Paylaş
Hayır efendim, Türkiye’de ciks gençliğin tutkunu olduğu Abercrombie forma yapmıyor. Ama anne-baba ve çocuktan oluşan bu çekirdek aile markanın enine çizgili sarı-lacivert tişörtlerinden giyip forma etkisi vermeye çalışmış. Fakat ne lacivert Fener’in lacisi ne sarı Fener’in sarısı... Peki neden forma giymek yerine Abercrombie’leri çekmişler dersiniz? Tahminim, formanın yeterince cool olmadığını, Abercrombie ile cool mertebesine yükseldiklerini düşündüklerinden...
Ben de bu sentetik formaların pek hastası değilim. Ama Fener’in hoşuma giden bir formasını buldum. Takımın ilk formalarındanmış. Vintage kategorisinde sayılabilir yani. Dar kesim, örme, çubuklu forma. Bir dahaki maça bunlardan bir tane edinip giyeceğim.
Alex, Vederson, Deivid, Bilica... Takım Brezilyalı futbolculardan geçilmediğinden, Brezilya formasıyla gelen çok sayıda Fenerbahçe taraftarı da vardı.

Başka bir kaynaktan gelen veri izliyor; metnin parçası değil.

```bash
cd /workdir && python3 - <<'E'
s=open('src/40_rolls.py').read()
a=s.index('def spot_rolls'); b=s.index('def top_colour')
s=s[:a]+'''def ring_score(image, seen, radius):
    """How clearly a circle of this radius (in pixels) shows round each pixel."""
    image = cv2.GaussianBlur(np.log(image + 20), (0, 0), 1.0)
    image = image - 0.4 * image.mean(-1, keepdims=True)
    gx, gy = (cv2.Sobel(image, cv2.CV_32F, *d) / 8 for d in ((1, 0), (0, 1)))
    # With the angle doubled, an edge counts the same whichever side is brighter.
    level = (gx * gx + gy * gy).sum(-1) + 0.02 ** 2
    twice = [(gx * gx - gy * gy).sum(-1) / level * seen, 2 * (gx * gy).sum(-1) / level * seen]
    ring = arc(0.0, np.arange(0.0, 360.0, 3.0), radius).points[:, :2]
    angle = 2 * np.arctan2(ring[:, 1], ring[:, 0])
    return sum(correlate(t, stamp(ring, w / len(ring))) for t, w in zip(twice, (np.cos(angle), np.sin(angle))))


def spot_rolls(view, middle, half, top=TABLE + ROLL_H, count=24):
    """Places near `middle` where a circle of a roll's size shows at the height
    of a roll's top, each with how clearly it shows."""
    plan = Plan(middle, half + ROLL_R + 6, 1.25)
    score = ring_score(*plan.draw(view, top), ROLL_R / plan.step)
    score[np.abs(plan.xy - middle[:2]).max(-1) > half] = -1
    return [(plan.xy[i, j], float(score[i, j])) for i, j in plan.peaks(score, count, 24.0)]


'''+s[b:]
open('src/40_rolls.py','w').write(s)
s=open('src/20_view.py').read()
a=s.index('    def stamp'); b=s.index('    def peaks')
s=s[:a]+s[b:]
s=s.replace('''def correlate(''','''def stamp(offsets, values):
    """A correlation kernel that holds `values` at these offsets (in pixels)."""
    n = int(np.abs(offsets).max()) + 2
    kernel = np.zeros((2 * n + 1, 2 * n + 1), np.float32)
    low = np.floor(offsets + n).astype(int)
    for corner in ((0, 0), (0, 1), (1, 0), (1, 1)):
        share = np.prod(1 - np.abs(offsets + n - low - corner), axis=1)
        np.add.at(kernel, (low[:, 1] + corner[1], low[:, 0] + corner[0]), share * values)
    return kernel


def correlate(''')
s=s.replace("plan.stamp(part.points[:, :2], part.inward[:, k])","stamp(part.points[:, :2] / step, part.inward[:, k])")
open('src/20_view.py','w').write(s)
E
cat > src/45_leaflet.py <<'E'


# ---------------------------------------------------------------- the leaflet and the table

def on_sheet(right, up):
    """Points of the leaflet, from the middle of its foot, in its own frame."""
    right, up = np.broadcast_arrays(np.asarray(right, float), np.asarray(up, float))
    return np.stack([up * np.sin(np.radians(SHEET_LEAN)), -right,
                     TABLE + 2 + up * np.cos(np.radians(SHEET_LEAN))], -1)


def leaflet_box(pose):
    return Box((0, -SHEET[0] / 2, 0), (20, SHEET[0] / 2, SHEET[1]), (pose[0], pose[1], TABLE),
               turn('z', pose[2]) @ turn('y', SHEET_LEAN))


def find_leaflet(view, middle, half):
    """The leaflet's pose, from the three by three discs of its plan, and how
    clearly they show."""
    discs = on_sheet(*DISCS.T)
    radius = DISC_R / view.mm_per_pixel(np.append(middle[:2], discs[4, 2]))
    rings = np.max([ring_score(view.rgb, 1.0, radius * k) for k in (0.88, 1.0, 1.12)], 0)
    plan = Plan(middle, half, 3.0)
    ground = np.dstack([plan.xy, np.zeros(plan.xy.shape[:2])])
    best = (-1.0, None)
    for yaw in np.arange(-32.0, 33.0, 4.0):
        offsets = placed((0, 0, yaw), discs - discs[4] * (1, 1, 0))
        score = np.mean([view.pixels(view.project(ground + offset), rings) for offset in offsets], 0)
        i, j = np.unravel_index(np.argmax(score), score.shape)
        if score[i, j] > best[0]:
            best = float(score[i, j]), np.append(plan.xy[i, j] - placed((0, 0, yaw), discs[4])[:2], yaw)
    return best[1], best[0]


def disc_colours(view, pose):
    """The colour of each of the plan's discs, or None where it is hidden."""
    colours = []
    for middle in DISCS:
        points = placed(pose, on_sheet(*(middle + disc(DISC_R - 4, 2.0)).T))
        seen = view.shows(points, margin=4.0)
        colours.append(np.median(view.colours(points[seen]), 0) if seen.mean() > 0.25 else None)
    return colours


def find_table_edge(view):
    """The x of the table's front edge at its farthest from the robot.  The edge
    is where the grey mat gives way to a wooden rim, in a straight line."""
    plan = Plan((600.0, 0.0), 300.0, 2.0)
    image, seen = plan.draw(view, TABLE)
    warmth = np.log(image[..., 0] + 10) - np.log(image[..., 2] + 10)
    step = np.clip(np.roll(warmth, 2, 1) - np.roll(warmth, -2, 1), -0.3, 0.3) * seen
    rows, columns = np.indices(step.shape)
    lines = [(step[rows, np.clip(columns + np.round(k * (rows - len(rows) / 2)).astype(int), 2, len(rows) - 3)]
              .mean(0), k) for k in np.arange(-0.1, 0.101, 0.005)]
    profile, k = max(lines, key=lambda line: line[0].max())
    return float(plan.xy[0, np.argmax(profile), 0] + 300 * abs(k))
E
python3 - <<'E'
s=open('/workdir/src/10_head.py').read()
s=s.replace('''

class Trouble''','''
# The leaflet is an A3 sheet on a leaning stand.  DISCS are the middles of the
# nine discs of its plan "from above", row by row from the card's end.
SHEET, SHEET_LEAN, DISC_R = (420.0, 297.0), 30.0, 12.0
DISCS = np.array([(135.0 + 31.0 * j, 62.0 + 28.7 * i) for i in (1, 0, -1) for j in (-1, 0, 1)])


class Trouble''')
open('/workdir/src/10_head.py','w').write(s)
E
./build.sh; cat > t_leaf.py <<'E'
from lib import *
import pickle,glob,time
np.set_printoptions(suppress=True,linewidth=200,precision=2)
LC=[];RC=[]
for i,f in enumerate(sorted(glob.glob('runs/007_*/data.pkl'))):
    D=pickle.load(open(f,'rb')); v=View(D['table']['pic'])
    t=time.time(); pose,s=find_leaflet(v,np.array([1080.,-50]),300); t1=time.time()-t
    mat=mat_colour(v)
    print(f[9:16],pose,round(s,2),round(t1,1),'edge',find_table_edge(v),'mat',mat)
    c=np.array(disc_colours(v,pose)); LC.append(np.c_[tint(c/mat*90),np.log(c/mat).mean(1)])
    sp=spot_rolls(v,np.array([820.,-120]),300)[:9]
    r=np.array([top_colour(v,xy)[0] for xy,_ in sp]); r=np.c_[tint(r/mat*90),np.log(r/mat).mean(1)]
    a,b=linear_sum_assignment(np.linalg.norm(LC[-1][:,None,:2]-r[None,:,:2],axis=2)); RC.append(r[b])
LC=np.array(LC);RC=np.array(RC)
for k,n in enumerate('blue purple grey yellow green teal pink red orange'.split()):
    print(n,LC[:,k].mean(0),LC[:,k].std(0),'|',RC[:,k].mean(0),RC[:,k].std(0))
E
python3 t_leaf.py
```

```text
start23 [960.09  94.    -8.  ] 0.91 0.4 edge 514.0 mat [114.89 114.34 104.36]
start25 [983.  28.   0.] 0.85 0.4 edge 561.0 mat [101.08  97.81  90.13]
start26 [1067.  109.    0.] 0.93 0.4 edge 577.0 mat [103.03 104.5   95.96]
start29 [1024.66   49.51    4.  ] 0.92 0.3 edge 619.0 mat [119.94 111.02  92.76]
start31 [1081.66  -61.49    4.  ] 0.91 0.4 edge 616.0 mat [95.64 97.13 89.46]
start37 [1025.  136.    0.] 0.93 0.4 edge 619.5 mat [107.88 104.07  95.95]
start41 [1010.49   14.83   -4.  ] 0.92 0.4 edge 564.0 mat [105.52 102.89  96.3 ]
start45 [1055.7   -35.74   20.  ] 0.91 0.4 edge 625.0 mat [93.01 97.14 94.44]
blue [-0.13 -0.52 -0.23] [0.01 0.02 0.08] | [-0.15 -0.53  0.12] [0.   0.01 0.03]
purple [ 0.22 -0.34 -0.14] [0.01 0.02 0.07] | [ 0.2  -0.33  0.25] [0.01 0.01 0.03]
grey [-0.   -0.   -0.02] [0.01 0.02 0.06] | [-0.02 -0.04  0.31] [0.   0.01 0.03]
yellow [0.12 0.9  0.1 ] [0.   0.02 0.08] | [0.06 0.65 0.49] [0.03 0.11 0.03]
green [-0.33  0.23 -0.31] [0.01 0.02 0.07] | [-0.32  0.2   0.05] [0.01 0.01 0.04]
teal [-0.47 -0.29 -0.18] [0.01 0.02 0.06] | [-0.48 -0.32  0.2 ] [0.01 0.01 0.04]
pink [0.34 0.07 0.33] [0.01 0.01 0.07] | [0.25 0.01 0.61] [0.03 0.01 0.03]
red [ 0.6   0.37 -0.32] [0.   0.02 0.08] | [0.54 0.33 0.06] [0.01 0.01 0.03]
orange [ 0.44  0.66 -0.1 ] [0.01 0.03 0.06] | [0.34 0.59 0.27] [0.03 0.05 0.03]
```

Ben bir konuda başarı gösteremezsem başka birileri de gösteremedi diye sevinmem, kendi halime yanarım. O nedenle taraftarlıktaki bu “schadenfreude”, yani başkalarının mutsuzluğundan haz alma durumunu anlayamıyorum. Pazar gecesi Fener şampi-yonluğu kaptırdıktan sonra Twitter, Beşiktaşlılar’ın zafer çığlıklarıyla doldu. Halbuki, aynı gece onlar da yenilmemişler miydi? “Ben yenildim ama bak o da kazanamadı.” hissiyatı... Anlayamıyorum. Beşiktaşlı bir arkadaşım şöyle dedi: “Futbol ve taraftarlık öyle değil işte. Birey mantığıyla düşünme. Bursaspor can düşmanımız ama Fenerbahçe nefreti her şeye bedel!” Kendimi hiçbir zaman bir gruba ait hissetmediğimden, “biz” sözcüğü bana pek bir şey ifade etmediğinden belki, anlayamıyorum.
Bir daha şükrü Saracoğlu’nda önemli bir maça gidersem kesinlikle Anadolu Yakası’nda bir konaklama ayarlayacağım.
Maç çıkışında son vapura yetişemedim, tek bir boş taksi bulamadım. Kadıköy’e yürüyüp dolmuş sırasını görünce ruhum sıkıştı. Dolmuş durağından çıkan kuyruğun ucu neredeyse iskeleye kadar uzanıyordu. Burada da görmüş oldum ki taraftarların birbirlerine girmeleri için ayrı takımları tutmaları gerekmiyor.
Kuyruktaki Fenerbahçe taraftarı bir grup kendi aralarında takımlarına verip veriştirirken arka taraflardan başka bir taraftar onlara çıkıştı ve “Arkadaşım, yense de yenilse de bu bizim Fenerbahçemiz” türünde bildik söylemlerle konuya girdi. En son “Babam ölse bu kadar üzülmem. Bunun acısı apayrı” diye çığırıyordu ki, yoldan geçen boş taksiye kendimi attım. Futbolu anlamaya çalışmaktan yoruldum, pes ediyorum.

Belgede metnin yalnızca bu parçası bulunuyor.